Владислав не торопился отвечать. До него не сразу дошло, что на той стороне реки, разделенной водой, как неодолимой преградой, действительно стоит его брат.
Они вместе еще в детстве бредили артиллерией и начали с игрушечных пушчонок. Потом научились делать действующие модели и ходили с обожженными от пороха лицами. Увлекались лекциями выдающегося баллиста Дроздова и автора метода численного интегрирования академика Крылова, ученого ломоносовской широты.
В четырнадцатом Владислав ушел на фронт вольноопределяющимся, в батарею легких орудий, а Левка, человек аналитического ума, закончил «Михайловку» и остался работать в ГАУ. Пути их резко разошлись.
– Да, это я, Лева! – крикнул полковник. – Приехал бить нас, брат?
– Слава, не надо! Я артиллерист! А почему ты на той стороне?..
Их голоса звучали над рекой, и не все слова доносились внятно, но они понимали друг друга.
– Все специалисты здесь, Слава! Мы создаем лучшую артиллерию в мире. И лучшую армию… Ты бы видел!
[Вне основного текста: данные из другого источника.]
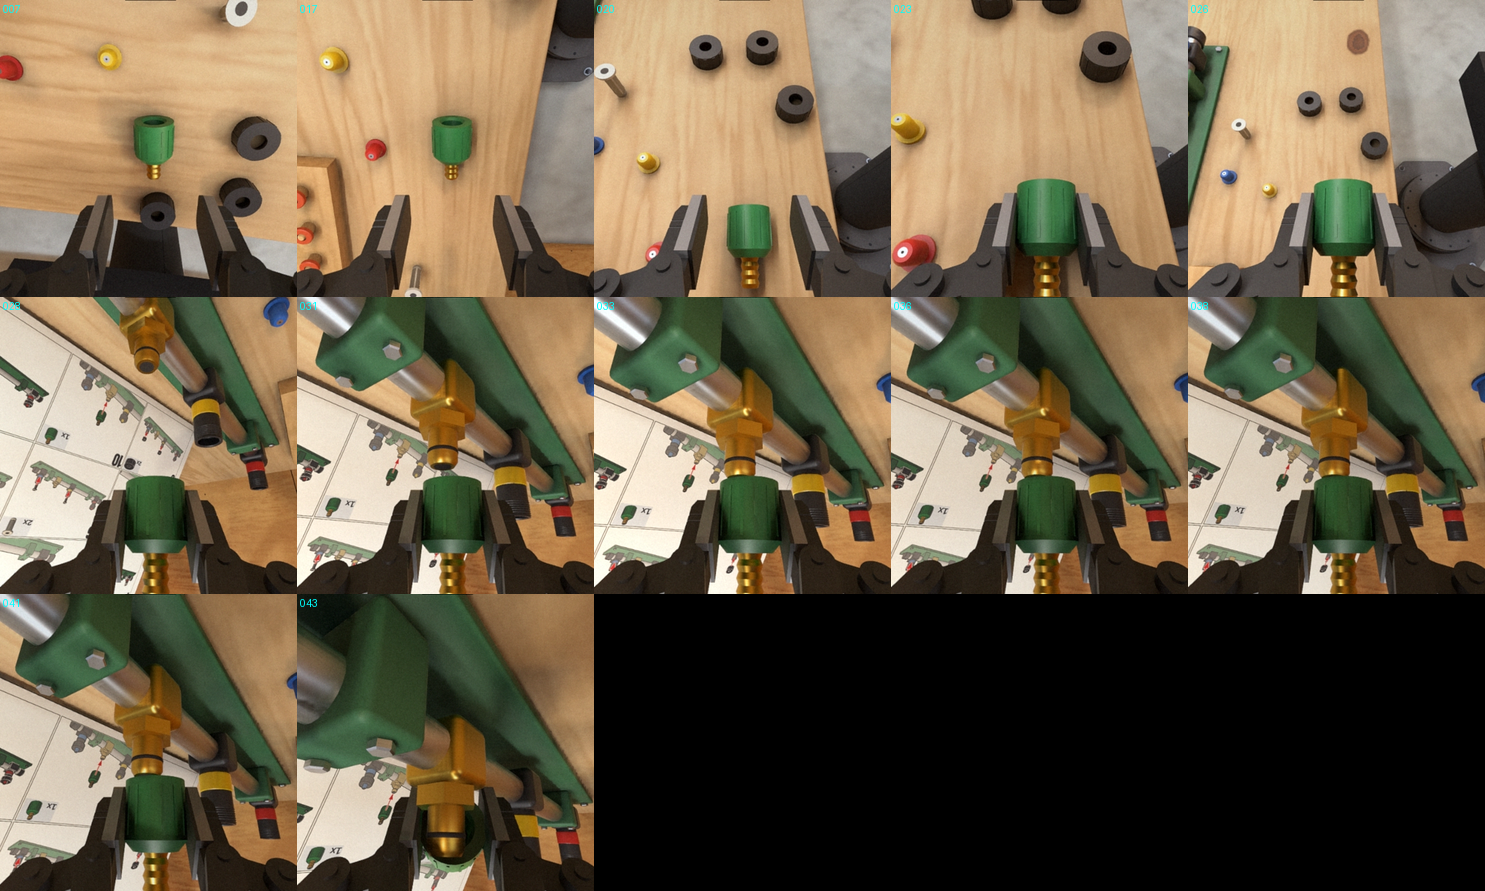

Полковник помолчал. Он не хотел бесполезных споров. Да, все спецы, все ученые артиллеристы остались действительно там, в красной России. И они, конечно, добьются того, чего хотят, потому что за ними огромная страна, а за Владиславом Барсуком маленький, последний клочок суши, за ним всего два-три десятка легких французских орудий и две крепостные пушки очаковских времен. А у них ГАУ, у них институты, академии и лаборатории. У них умы.
Но он поклялся служить старой России. Он давал клятву. Однако не станешь же орать про все это через речку. Тут дело личное.
– Как мама, Лева? Как Алексей Николаевич?
– Здоровы. У меня академический паек. Кормимся.
– Это хорошо. На Лене не женился?
– Нет, брат. Лена вышла за Берестенникова. Помнишь, пороховед?
– Жаль. Хорошую девушку упустил. Все некогда?..
– Да так… А ты?
– Я женился. Недавно.
– Мои поздравления! Кто она?
– Долго объяснять. Из хорошей семьи.
– Счастья вам!..
Помолчали опять. О чем говорить? В гости приглашать друг к другу? Уж какие там гости: им в скором времени посылать друг на друга стальные чушки с тротилом. Причем у него, Владислава, возможности просто-таки жалкие. И шансов умереть в этой перестрелке во сто крат больше.
– Ты извини, Слава! – что есть силы крикнул с того берега Лев Генрикович.
Барсук понял брата. «Извини, мол, что у меня несколько десятков тяжелых стволов против твоих пукалок. Что у меня инструментальная разведка и что артиллерией командует сам великий Грендаль, лучший в мире пушкарь, твой учитель…»
– Чего уж там, Лева. Может, даст Бог, свидимся?
– Может… Хотелось бы…
– Прощай, брат!
На каючке Владислав отправился обратно, к своим. Грустная, однако, получилась встреча. Даже нелепая. А все-таки повидал брата. Впервые за шесть лет. По-другому и не могло выйти.
Больше ни одного выстрела не раздалось с того, высокого берега. Дали уйти полковнику. Тоже ведь люди. Ну а попади он к ним в плен – не задумываясь, поставили бы к стенке как белую кость.
Такая вот она, война.
– Что, братца повидали, ваш высбродие? – спросил унтер, подтягивая каюк к кустам.
– Повидал, – буркнул Барсук. Самое печальное: он не знал, за кем из них правда. У каждого была своя. Не переспоришь, не переубедишь. Выходит, кто-то кого-то должен убить. Кто жив останется, тот и прав.